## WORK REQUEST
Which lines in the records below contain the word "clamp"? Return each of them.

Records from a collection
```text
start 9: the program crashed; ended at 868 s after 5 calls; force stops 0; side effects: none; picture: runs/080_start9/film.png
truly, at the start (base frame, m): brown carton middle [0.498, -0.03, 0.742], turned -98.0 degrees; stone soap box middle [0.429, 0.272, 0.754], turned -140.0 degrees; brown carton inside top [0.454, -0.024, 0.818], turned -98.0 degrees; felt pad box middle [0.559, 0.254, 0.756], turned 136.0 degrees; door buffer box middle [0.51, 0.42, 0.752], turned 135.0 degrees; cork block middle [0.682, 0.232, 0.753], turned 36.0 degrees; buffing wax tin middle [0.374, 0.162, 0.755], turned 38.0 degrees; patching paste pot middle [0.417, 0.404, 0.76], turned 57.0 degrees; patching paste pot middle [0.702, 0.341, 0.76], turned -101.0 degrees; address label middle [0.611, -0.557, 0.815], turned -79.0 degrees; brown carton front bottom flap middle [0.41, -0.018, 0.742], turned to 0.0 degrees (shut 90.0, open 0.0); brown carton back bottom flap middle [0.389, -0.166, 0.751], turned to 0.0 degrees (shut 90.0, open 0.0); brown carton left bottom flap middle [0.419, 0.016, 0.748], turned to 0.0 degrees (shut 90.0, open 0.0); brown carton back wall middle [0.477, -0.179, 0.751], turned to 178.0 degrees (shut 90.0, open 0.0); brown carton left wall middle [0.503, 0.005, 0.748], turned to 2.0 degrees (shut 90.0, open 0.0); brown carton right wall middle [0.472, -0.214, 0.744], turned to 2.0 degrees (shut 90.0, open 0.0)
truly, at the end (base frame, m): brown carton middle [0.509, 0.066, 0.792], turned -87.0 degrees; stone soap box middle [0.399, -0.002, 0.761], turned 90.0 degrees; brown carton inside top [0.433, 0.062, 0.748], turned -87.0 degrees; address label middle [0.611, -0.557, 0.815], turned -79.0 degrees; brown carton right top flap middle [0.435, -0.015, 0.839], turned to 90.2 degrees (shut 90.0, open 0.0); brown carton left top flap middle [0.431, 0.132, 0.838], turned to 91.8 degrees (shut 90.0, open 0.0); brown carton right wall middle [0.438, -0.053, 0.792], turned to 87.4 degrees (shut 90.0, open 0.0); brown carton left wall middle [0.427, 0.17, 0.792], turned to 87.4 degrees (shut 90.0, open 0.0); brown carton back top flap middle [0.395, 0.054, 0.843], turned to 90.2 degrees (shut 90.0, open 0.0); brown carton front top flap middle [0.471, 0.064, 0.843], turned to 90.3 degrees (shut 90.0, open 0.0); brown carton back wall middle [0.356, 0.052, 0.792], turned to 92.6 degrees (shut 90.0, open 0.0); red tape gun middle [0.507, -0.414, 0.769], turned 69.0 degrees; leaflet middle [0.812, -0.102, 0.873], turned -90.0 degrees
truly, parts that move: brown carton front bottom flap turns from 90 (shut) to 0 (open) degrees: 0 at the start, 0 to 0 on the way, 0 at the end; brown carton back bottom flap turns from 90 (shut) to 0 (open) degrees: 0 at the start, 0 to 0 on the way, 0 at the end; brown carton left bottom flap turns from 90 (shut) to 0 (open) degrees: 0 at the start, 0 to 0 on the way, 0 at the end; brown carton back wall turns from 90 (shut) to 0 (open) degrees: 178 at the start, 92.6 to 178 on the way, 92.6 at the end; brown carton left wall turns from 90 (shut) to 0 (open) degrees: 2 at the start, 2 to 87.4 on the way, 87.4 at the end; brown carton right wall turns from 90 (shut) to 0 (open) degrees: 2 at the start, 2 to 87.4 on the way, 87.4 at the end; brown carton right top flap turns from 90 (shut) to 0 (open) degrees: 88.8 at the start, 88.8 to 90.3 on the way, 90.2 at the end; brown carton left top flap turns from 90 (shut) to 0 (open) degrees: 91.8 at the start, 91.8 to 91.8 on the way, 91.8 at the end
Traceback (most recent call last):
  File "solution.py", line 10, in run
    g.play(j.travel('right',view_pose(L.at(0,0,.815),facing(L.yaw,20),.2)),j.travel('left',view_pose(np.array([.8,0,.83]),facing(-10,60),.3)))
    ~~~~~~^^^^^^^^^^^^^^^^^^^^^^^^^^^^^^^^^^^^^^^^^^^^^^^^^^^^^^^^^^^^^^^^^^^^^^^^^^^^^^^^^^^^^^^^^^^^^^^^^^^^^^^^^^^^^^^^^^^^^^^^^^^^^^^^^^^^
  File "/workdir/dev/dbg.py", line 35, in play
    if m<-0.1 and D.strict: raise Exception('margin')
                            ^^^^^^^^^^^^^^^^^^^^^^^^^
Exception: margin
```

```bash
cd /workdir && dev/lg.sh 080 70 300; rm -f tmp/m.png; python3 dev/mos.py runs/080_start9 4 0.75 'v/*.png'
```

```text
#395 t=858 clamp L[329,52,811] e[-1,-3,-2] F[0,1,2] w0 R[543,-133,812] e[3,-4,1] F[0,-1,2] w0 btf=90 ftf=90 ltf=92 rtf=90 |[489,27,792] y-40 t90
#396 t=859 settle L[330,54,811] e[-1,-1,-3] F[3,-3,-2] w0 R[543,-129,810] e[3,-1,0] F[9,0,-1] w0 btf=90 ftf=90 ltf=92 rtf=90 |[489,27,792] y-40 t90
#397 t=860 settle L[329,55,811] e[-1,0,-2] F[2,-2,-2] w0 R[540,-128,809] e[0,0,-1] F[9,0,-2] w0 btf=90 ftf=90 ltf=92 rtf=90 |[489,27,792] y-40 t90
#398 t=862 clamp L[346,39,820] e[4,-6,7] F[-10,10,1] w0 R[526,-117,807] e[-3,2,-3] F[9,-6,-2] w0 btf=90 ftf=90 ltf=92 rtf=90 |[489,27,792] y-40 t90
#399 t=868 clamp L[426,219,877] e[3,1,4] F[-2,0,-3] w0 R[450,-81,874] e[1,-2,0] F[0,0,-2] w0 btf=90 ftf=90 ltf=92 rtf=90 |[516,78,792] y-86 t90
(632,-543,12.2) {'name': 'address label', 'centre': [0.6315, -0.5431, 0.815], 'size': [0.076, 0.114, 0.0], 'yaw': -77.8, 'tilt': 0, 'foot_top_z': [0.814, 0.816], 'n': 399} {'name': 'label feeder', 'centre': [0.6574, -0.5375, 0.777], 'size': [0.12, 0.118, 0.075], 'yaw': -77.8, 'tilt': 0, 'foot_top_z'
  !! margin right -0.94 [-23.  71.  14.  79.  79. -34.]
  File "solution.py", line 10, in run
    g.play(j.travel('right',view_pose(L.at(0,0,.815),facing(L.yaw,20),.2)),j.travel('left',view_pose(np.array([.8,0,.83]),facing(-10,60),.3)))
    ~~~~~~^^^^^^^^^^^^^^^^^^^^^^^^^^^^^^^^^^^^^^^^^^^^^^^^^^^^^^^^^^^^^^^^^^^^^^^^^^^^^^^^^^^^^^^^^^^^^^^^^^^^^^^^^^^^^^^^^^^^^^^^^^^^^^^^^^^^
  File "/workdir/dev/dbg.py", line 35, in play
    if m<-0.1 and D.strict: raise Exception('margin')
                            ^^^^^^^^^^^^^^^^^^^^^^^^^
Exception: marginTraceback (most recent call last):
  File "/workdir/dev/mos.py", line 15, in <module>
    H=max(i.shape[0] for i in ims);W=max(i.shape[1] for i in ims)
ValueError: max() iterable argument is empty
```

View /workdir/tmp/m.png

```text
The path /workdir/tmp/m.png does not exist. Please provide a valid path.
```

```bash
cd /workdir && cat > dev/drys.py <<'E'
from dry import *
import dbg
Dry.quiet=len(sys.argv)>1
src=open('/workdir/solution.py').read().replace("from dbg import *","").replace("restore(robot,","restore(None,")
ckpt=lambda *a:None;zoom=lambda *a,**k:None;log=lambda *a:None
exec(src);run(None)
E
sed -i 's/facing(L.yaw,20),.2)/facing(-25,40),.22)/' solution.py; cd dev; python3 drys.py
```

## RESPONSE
#395 t=858 clamp L[329,52,811] e[-1,-3,-2] F[0,1,2] w0 R[543,-133,812] e[3,-4,1] F[0,-1,2] w0 btf=90 ftf=90 ltf=92 rtf=90 |[489,27,792] y-40 t90
#398 t=862 clamp L[346,39,820] e[4,-6,7] F[-10,10,1] w0 R[526,-117,807] e[-3,2,-3] F[9,-6,-2] w0 btf=90 ftf=90 ltf=92 rtf=90 |[489,27,792] y-40 t90
#399 t=868 clamp L[426,219,877] e[3,1,4] F[-2,0,-3] w0 R[450,-81,874] e[1,-2,0] F[0,0,-2] w0 btf=90 ftf=90 ltf=92 rtf=90 |[516,78,792] y-86 t90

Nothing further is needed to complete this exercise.